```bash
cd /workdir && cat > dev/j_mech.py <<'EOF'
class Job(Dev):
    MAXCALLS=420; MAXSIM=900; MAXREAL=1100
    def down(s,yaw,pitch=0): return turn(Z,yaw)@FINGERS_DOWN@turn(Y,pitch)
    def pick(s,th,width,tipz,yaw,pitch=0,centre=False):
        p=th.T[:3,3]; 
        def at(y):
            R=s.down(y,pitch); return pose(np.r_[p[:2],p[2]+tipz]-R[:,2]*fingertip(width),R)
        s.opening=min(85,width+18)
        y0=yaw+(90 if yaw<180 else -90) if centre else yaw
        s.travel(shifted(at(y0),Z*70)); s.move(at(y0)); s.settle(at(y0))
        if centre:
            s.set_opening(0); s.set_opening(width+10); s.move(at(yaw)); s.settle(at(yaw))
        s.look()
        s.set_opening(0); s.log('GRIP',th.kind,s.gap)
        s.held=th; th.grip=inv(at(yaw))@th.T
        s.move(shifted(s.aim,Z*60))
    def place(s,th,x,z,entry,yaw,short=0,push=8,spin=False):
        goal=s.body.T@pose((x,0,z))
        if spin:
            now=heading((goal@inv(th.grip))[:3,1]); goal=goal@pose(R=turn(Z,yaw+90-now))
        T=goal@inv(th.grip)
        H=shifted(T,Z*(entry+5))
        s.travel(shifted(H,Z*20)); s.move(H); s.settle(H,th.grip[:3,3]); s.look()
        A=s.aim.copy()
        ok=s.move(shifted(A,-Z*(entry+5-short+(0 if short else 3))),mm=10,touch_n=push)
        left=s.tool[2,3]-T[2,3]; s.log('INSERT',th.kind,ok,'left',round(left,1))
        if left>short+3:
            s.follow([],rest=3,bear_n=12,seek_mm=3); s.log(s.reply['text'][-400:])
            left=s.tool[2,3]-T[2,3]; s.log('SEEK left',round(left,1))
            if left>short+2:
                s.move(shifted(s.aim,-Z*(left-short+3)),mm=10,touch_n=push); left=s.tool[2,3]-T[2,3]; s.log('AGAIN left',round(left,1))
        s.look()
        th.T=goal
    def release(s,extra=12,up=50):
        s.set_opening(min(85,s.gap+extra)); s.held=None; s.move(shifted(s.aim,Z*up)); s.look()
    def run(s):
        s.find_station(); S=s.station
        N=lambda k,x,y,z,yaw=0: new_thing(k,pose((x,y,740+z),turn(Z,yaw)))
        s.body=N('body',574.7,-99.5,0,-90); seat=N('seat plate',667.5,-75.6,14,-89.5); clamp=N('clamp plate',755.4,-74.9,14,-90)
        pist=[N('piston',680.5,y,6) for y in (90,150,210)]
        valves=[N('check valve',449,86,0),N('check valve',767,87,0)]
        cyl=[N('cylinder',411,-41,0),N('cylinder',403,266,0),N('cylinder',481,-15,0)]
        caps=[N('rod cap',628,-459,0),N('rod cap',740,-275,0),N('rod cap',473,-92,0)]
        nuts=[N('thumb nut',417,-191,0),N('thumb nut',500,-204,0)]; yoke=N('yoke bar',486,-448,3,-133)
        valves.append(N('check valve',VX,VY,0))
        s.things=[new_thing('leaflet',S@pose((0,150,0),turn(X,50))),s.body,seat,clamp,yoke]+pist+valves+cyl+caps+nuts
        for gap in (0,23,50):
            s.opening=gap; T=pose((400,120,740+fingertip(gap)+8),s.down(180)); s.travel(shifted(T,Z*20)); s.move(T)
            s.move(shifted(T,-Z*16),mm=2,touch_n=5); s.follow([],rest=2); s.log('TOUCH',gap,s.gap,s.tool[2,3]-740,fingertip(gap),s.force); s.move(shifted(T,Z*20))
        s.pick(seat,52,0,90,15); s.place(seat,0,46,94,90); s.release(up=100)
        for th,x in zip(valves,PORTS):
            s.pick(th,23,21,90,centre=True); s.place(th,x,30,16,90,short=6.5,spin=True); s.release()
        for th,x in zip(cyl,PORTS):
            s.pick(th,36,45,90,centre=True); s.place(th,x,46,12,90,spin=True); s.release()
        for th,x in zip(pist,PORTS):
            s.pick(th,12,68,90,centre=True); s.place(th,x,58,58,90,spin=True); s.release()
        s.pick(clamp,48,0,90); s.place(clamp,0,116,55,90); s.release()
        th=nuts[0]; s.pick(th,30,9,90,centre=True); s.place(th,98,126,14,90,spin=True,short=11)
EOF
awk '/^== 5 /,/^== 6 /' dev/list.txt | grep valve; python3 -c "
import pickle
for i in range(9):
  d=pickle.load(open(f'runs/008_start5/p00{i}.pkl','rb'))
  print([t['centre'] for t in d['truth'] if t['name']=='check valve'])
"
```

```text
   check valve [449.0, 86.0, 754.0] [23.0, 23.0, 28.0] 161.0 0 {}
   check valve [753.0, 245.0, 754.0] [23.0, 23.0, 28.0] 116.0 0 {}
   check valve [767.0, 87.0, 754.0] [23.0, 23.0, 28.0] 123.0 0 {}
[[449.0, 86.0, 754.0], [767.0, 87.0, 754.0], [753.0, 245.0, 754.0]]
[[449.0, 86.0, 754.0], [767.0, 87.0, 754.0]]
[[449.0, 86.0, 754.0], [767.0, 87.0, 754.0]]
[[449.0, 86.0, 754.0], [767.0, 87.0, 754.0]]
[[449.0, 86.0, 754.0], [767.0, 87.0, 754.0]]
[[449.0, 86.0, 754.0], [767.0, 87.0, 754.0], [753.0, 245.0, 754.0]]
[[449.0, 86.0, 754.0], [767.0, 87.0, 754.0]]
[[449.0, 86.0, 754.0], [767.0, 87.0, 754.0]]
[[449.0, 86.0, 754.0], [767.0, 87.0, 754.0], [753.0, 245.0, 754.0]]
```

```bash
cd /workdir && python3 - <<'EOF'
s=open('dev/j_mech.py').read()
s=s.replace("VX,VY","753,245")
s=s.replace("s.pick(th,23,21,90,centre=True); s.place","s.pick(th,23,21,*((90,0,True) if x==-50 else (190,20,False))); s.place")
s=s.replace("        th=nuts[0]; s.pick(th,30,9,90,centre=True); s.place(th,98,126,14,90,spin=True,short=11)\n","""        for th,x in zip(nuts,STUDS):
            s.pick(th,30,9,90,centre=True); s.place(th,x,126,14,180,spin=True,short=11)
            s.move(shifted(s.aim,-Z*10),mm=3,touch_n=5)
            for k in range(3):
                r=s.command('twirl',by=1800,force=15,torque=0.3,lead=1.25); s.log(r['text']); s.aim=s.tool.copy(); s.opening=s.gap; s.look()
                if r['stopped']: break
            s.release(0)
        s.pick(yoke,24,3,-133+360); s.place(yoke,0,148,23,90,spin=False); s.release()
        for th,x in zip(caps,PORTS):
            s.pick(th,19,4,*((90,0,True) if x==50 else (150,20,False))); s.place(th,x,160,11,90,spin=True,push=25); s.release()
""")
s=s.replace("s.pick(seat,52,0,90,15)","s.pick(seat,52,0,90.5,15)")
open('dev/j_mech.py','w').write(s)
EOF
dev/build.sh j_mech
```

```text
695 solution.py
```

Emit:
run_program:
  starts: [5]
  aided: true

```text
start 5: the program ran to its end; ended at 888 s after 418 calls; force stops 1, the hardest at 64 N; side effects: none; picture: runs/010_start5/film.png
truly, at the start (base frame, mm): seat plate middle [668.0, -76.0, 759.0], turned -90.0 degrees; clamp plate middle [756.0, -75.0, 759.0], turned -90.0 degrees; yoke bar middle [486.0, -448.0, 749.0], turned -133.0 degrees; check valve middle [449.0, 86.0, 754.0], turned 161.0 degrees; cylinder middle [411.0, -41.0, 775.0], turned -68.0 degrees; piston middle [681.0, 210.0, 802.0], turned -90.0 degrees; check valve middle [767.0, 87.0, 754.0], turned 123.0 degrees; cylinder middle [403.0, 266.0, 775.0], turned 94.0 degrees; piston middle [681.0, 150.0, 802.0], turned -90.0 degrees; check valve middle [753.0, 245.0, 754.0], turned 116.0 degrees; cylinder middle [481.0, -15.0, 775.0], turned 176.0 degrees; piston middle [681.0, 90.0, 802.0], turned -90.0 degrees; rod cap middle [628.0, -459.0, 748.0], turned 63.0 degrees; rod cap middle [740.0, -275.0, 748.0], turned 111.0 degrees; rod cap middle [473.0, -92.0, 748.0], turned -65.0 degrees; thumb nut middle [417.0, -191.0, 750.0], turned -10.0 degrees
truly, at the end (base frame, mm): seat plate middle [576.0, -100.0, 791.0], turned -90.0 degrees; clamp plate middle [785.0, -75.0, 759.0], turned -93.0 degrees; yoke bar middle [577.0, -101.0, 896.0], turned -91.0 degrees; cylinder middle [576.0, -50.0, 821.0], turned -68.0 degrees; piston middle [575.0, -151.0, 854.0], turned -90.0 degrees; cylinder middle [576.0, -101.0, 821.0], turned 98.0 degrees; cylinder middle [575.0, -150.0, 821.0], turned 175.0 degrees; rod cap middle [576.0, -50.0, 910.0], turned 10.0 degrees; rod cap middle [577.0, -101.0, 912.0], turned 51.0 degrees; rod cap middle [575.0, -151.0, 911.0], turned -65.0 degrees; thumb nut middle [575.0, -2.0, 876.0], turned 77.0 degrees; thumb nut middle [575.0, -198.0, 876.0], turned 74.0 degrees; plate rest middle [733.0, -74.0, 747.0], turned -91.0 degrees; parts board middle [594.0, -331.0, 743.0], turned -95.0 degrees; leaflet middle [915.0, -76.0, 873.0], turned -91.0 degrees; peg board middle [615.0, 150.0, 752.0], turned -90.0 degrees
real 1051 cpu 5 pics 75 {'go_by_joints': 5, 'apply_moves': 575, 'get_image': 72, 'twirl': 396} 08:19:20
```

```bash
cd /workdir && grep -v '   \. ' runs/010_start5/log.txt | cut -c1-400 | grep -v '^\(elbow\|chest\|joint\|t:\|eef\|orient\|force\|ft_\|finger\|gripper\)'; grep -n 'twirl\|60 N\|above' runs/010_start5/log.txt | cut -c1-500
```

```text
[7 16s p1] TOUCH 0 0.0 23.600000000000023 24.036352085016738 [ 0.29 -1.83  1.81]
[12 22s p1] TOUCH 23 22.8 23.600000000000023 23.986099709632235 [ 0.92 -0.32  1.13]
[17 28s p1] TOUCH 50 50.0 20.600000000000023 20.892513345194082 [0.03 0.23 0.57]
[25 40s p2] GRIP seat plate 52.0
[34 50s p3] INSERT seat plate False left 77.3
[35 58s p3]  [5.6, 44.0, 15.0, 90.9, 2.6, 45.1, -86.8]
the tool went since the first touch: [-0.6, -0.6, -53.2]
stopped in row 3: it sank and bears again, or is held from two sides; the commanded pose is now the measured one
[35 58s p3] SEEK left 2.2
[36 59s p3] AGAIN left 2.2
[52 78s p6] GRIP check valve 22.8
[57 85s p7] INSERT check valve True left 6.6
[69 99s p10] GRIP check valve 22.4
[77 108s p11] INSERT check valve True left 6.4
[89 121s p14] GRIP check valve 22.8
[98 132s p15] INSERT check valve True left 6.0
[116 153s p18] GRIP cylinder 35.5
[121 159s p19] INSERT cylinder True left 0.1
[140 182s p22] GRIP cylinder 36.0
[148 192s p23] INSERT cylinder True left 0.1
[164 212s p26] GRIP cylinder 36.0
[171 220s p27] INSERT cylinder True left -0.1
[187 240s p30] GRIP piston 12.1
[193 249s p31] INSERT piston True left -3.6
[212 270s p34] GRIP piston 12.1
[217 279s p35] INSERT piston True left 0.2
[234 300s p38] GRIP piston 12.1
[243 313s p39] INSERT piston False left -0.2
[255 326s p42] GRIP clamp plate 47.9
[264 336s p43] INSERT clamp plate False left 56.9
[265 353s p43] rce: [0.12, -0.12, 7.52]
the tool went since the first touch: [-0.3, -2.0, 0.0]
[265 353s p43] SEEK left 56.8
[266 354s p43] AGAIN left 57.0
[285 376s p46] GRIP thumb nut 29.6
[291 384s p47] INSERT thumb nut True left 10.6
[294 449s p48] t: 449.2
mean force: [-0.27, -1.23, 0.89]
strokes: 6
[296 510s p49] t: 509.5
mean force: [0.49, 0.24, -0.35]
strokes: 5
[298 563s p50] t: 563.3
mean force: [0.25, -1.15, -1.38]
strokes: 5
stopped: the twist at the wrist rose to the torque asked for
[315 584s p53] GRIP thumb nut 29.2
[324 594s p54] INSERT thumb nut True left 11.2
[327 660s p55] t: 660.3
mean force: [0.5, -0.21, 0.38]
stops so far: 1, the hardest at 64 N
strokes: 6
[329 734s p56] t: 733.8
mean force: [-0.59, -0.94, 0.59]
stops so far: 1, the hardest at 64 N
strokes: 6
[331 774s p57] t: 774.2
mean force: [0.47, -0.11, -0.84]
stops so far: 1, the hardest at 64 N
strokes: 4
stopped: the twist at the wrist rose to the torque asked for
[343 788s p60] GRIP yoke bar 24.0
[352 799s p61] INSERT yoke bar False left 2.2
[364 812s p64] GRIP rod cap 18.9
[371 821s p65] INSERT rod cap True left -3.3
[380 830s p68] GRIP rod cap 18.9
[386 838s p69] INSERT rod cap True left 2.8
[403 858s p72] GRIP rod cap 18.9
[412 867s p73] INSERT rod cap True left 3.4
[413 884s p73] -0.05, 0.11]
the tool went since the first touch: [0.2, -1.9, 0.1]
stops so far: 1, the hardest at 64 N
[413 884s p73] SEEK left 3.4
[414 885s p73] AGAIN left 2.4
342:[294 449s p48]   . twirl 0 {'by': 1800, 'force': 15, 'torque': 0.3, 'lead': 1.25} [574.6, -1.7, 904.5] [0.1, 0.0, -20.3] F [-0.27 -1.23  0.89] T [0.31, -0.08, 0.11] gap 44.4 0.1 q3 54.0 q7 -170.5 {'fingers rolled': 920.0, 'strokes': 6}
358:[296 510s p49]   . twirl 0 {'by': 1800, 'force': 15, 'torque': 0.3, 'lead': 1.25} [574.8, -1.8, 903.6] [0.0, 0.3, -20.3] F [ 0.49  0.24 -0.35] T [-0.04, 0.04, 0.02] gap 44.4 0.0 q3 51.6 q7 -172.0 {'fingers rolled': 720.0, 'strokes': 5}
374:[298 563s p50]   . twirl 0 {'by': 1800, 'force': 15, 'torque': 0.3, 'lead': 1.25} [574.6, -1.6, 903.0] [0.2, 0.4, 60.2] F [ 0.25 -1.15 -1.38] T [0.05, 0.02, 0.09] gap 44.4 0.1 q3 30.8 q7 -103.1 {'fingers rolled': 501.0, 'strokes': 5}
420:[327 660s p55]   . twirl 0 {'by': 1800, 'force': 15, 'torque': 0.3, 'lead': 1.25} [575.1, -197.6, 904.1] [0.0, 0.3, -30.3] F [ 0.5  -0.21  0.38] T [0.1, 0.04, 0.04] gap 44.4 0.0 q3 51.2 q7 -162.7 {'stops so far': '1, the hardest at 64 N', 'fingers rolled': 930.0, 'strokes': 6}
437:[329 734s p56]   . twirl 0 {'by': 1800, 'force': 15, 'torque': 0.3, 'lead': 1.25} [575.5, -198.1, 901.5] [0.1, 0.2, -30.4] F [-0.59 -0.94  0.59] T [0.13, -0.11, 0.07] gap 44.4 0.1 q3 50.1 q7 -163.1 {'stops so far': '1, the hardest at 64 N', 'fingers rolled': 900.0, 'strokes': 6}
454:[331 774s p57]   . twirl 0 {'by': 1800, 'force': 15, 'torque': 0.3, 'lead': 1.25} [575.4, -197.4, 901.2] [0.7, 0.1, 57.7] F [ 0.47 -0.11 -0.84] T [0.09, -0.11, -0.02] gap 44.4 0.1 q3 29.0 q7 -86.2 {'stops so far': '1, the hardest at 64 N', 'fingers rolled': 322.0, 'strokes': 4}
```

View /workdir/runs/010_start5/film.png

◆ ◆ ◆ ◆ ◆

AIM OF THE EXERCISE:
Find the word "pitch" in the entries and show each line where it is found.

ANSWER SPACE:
    def down(s,yaw,pitch=0): return turn(Z,yaw)@FINGERS_DOWN@turn(Y,pitch)
    def pick(s,th,width,tipz,yaw,pitch=0,centre=False):
            R=s.down(y,pitch); return pose(np.r_[p[:2],p[2]+tipz]-R[:,2]*fingertip(width),R)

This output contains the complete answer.